Chais investors’ accounts were worth almost $1 billion when the Ponzi scam finally collapsed. Chais, 82, is accused of collecting almost $270 million in investor fees. The Beverly Hills money manager, his family members, and associated entities are also accused of withdrawing almost $546 million in ill-gotten profits. The SEC is seeking financial penalties and the return of ill-gotten gains to investors.

The SEC complaint contends that Chais portrayed himself to his clients as an “investing wizard” and did not let them know that Madoff was actually in charge. The SEC says that Chais either knew that Madoff was running a Ponzi scam or was reckless for not knowing about the scheme. For example, Madoff never reported even one loss on thousands of “purported” stock trades on Chase’ accounts from 1999 to 2008. This alone should have been an indicator that Madoff’s reports were bogus.

Many of Chais’s investors have suffered as a result of the money manager’s alleged misconduct. For instance, the Los Angeles Times reports that Mark Peel, who is part owner and executive chef of Campanile, claims he lost $6 million from investments that Chais is accused of secretly making with Madoff. Peel had to sell his Hancock Park home because of the investment losses he sustained and almost all of his children lost their college funds.

Chais’s attorney denies that his client did anything wrong, did not know that Madoff was bilking investors, and was also a victim of the Madoff scam. Chais, 82, had over 40 accounts with Madoff for himself, family members, and other entities.

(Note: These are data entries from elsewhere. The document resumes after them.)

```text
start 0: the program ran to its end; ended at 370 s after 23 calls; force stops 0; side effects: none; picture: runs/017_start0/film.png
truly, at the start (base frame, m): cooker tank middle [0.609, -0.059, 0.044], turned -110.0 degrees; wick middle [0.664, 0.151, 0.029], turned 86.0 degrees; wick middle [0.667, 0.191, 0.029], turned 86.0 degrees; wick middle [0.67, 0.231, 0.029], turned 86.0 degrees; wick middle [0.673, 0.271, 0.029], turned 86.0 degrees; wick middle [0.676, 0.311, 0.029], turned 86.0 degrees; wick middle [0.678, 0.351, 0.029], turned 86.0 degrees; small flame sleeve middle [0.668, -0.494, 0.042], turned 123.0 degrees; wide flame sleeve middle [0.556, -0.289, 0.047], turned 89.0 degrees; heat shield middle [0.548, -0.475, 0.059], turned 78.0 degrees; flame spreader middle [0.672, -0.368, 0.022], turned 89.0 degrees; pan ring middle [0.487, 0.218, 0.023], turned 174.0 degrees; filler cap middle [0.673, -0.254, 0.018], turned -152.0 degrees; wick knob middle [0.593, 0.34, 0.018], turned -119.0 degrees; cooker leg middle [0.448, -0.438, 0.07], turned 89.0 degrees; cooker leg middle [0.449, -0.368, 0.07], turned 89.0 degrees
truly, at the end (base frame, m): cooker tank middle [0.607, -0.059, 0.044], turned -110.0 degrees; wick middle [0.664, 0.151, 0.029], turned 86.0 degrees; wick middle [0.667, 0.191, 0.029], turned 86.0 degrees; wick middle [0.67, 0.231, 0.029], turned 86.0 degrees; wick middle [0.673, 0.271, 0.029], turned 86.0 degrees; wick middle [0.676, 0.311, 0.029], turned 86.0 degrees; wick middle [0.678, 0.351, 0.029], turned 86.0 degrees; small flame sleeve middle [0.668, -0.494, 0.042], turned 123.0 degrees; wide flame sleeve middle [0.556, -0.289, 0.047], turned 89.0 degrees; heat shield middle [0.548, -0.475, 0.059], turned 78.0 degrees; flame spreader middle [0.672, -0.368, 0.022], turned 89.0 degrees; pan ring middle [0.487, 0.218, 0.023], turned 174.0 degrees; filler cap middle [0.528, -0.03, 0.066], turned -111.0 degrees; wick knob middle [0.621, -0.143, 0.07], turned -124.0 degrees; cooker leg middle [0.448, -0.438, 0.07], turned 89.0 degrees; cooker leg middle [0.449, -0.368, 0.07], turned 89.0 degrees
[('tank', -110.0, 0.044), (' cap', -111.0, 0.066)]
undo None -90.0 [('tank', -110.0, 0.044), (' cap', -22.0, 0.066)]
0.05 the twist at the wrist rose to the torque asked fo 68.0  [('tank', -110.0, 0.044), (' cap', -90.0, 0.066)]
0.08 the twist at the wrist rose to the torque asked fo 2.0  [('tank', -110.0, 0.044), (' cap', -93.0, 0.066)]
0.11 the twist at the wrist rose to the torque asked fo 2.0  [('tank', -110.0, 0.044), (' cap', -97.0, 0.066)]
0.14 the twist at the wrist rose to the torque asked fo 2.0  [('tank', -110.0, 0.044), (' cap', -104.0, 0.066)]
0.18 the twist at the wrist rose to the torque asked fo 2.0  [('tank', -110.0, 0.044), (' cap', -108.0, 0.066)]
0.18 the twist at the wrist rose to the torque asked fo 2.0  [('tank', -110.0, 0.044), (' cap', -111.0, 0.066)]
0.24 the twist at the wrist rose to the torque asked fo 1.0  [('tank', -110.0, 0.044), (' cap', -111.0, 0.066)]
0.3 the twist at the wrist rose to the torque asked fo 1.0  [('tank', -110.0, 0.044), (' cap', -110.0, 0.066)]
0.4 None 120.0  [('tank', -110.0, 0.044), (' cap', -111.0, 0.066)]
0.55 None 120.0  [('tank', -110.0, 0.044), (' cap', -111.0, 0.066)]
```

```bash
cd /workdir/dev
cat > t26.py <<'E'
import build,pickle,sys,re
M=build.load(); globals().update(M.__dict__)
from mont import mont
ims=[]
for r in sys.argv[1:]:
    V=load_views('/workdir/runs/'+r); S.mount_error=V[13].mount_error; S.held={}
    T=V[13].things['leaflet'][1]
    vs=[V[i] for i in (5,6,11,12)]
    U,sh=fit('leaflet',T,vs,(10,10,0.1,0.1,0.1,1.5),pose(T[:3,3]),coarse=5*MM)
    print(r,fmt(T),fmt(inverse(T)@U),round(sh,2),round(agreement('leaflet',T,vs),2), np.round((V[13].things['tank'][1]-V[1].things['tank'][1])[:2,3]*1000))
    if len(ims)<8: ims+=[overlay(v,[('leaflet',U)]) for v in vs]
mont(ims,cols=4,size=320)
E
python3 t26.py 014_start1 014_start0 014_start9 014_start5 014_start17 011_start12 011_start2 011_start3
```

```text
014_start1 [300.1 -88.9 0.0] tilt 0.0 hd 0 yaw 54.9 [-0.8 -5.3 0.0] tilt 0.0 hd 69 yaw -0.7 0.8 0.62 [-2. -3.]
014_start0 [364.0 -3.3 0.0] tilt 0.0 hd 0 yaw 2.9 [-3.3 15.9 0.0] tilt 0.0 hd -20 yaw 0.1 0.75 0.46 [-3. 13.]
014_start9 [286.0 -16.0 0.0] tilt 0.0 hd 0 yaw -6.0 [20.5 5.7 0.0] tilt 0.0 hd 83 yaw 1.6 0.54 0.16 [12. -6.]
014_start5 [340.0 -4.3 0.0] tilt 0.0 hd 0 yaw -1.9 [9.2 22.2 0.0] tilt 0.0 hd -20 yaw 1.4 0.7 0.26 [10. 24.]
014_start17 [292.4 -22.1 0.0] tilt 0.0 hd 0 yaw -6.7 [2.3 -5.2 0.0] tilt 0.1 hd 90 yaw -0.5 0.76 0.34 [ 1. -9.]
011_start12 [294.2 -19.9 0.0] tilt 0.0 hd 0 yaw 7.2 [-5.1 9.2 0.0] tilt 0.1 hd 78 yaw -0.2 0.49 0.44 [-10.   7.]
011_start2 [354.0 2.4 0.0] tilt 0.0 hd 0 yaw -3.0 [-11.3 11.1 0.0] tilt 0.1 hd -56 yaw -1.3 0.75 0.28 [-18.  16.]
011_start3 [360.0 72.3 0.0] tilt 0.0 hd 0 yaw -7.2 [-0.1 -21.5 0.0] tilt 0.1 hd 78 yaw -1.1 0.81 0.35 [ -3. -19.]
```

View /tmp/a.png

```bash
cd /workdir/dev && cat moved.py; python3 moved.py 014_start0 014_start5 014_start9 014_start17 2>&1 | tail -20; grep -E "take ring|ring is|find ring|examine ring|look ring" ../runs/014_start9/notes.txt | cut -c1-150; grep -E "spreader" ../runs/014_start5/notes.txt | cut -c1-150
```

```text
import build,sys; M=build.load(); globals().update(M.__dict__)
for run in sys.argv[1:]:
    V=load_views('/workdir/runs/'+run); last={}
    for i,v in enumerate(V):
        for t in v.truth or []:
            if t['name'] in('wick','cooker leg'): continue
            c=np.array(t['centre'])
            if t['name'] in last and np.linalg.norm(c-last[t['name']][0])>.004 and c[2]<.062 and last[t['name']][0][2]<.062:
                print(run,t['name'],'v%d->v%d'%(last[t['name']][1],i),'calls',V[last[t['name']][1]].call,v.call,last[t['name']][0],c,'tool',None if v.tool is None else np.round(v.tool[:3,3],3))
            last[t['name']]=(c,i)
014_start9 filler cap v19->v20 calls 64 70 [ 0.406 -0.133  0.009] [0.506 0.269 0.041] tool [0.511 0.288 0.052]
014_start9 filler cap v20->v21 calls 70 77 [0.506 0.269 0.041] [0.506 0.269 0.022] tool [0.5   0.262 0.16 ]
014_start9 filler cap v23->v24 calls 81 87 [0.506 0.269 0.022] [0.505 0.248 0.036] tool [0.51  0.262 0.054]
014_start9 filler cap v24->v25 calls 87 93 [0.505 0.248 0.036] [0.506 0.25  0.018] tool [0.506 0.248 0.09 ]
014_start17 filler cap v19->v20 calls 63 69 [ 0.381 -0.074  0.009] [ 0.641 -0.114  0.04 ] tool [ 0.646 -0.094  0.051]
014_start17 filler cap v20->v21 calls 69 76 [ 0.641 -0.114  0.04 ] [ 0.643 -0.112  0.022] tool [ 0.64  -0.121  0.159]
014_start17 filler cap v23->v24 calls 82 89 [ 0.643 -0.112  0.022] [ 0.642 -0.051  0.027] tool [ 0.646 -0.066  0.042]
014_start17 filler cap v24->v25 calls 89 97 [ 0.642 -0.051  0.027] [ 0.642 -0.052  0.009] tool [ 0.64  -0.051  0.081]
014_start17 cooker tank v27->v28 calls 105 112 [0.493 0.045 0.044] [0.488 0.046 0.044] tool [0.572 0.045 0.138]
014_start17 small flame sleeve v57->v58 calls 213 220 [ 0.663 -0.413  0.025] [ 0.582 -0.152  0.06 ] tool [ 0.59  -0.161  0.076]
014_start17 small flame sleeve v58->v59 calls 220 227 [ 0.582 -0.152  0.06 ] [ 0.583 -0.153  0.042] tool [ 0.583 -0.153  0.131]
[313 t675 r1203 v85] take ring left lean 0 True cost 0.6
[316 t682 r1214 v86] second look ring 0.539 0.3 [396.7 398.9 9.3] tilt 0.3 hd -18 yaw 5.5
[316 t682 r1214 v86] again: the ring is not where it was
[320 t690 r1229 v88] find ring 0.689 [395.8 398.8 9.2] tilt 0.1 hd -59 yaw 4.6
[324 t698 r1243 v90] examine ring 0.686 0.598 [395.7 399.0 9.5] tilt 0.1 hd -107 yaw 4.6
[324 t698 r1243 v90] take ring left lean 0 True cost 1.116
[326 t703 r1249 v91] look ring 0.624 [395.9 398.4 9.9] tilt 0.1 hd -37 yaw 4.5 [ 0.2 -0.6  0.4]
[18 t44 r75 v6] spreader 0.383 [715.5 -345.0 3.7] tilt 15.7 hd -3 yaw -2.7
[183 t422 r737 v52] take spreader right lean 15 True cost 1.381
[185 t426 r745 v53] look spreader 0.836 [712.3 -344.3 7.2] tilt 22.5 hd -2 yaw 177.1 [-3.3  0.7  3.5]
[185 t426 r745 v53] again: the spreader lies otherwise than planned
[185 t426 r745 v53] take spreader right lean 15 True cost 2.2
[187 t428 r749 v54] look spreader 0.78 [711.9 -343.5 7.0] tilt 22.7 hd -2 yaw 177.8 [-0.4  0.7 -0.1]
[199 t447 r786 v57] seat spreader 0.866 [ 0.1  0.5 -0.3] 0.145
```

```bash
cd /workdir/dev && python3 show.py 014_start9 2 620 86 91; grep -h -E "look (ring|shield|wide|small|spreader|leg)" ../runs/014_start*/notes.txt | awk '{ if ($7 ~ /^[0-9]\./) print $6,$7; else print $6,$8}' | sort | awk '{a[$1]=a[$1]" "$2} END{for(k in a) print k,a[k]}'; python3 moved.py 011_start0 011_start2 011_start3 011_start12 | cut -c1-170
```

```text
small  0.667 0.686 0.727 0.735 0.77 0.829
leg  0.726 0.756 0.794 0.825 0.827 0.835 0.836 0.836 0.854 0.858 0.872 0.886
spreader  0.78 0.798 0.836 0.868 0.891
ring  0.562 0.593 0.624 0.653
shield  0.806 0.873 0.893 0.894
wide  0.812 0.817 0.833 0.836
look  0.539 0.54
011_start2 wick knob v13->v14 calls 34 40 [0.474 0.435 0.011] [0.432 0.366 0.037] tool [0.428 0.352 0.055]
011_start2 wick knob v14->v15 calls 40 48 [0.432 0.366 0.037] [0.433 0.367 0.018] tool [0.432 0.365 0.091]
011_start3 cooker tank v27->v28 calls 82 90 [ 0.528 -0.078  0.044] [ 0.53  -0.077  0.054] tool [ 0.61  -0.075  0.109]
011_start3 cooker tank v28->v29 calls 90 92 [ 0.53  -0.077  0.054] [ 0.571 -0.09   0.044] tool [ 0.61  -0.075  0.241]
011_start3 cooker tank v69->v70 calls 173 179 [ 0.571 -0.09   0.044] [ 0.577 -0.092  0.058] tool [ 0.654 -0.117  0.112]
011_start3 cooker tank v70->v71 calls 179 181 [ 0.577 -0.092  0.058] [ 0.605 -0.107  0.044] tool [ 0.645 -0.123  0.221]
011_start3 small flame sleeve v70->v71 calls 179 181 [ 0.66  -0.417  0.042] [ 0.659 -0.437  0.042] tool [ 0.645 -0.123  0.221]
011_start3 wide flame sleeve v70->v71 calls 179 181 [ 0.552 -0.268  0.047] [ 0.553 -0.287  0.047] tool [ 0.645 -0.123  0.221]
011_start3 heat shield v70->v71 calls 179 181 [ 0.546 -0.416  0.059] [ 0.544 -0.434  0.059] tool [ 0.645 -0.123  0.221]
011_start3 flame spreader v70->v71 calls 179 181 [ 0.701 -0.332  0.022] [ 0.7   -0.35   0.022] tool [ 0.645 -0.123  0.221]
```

In another Madoff-related securities fraud case, the SEC has also filed a lawsuit against Cohmad Securities Corp, Chairman Maurice J. Cohn, executive Robert M. Jaffe, and COO Marcia B. Cohn over allegations that they ignored evidence that Madoff was engaged in a Ponzi scam and actively marketing opportunities with him.

Related Web Resources:
Beverly Hills money manager Stanley Chais accused of fraud, Los Angeles Times, June 23, 2009
Stanley Chais Accused Of Fraud – Raised Billions For The Bernie Madoff Ponzi Scheme, The Post Chronicle, June 22, 2009
Read the SEC Complaint (PDF)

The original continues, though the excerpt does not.